Before anyone jumps at me, this is a joke, but maybe the Cambridges were desperate for finding the little ones something to do? :lol:

But I do agree with you. Over the last few years there was so many talk about how "Harry is his mother's son" that I could hardly remember Diana had one more son... So maybe William needed a little pick me up after this year and this week, and what's better than handmade cards remembering his mother from his own children?

This was lovely and I'm so glad the Cambridges are feeling comfortable with sharing these kind of things/moments publicly. The cards, the cake, it did bring a smile to my face.
 
Lovely cards! However, the Diana part is a bit "odd". I understand the purpose of mother's day and William remembering his dear mother. But I fail to understand the kids' part, because they clearly wrote what their parents told them to. How can you miss someone you never met? I have no doubts that William shares many stories of his mother with his children, but that's not my point if you know what I mean....

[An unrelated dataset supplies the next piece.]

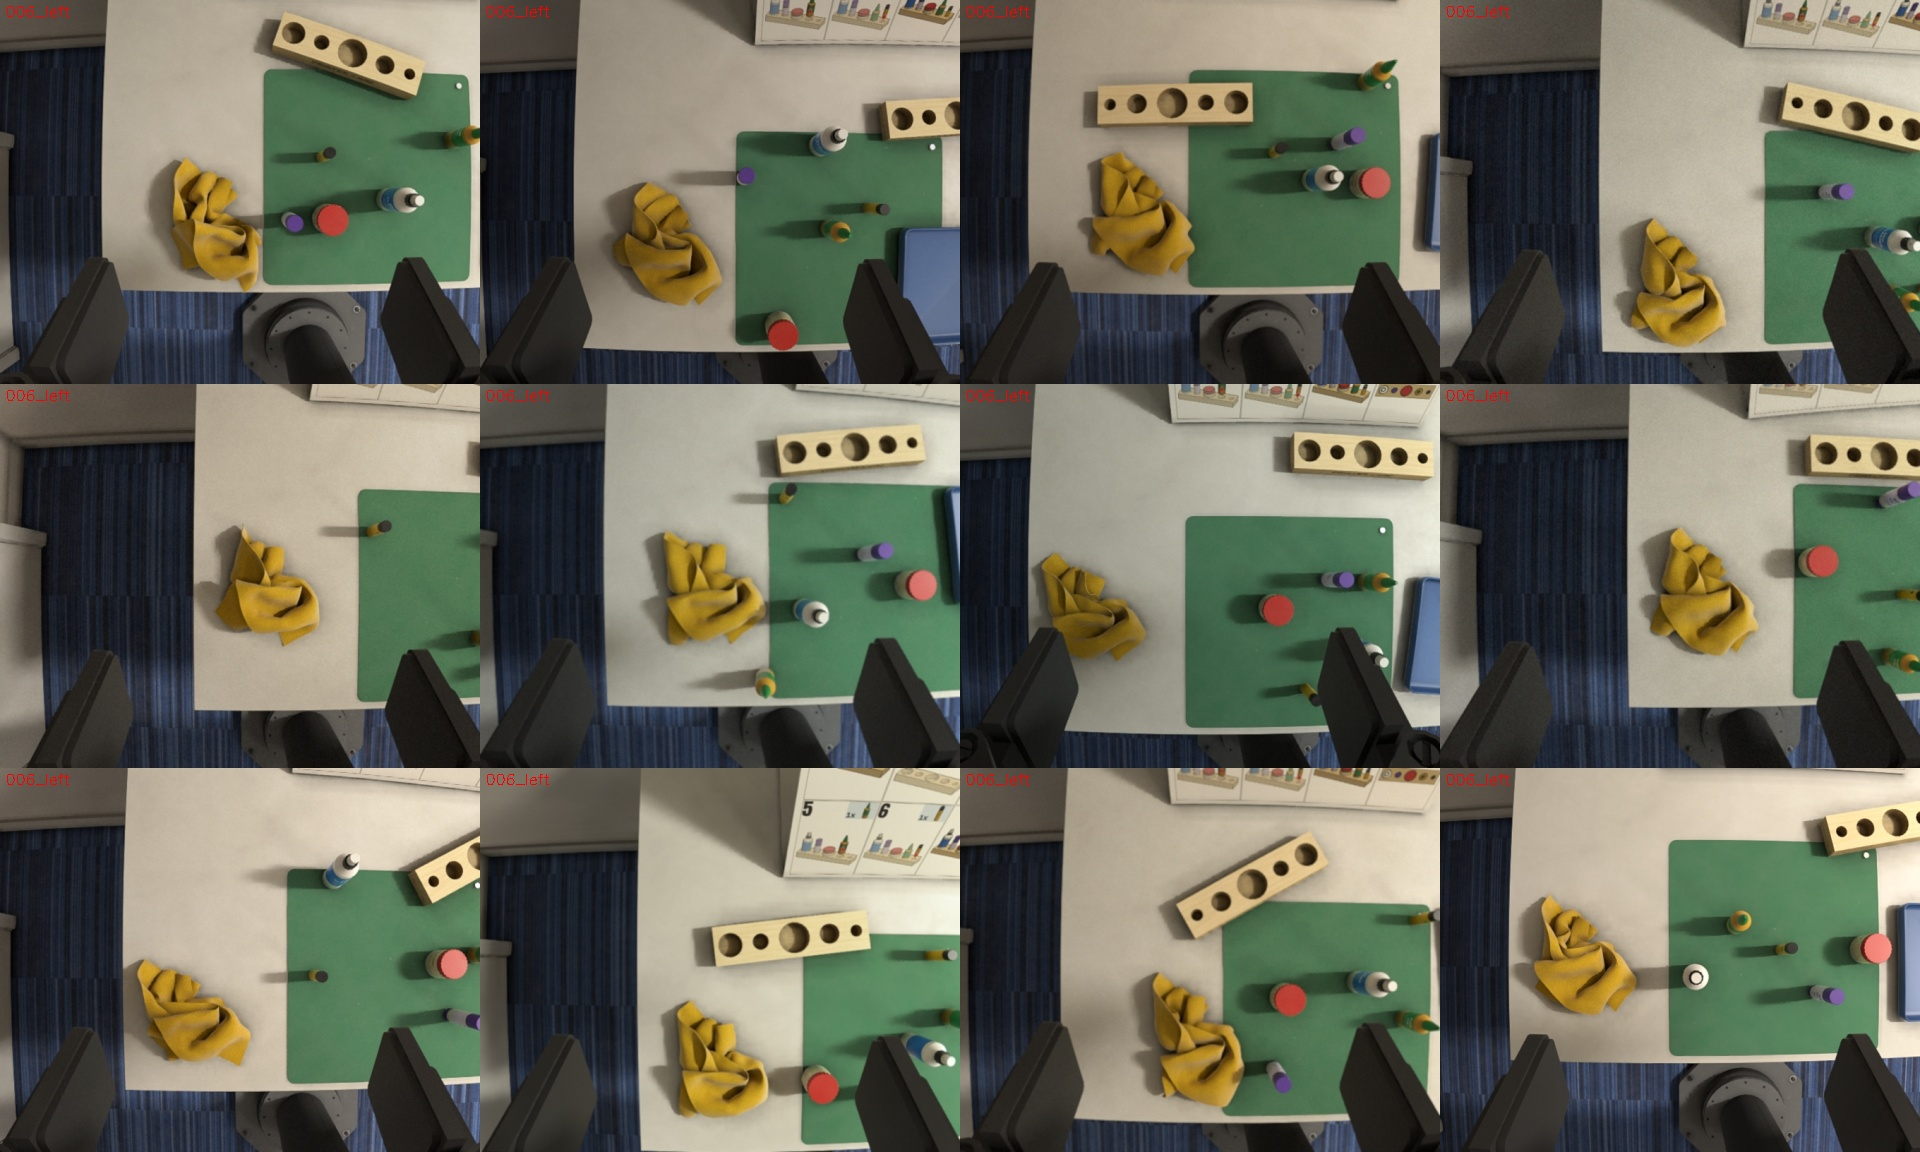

I imagine after George was born Kate and William would bring him to the Middletons’ for Mother’s Day visits and my guess would be the cards to Diana “from George” began at the same time, as a way to help William more than anything. It must have been bittersweet for him to see Kate’s mother no doubt fall in love with George, and then Charlotte and Louis, and have the chance to experience so much with them, knowing that he’d never get a chance to see his mother do the same.

I don’t think their parents told them what to write. The cards sound like what you’d expect from children of George and Charlotte’s age when you’ve sat them down and asked them what they’d like to write for Granny Diana’s card this year. “I love you.” “I miss you.” “Papa misses you.” To a certain extent they’re probably parroting back things William has told when he’s talked to them about Diana, but that’s how kids learn to express their feelings.
 
Fem-Wouldn't be surprised to see one or both parents organizing little surprises for the mother and grandmothers. Until they're old enough to create something without some supervision from parents, yes they'll need some adults to help oversee. Wouldn't be surprised if William helped out with the cake for Catherine or at least asked for some advice from the family's housekeeper. ;) His cooking/baking skills just might have improved from those days at St. Andrews.
 
A great PR exercise by Kensington Palace for Mother’s Day UK. Anyone looking at that cake would know that a seven and five year old couldnt be responsible for it. They may both have stirred the mixture and stuck some of the decorations on top, I don’t know, but I do know that was not baked by primary school kids, let alone a two year old. Probably baked IMO in the KP apartment kitchen by domestic staff.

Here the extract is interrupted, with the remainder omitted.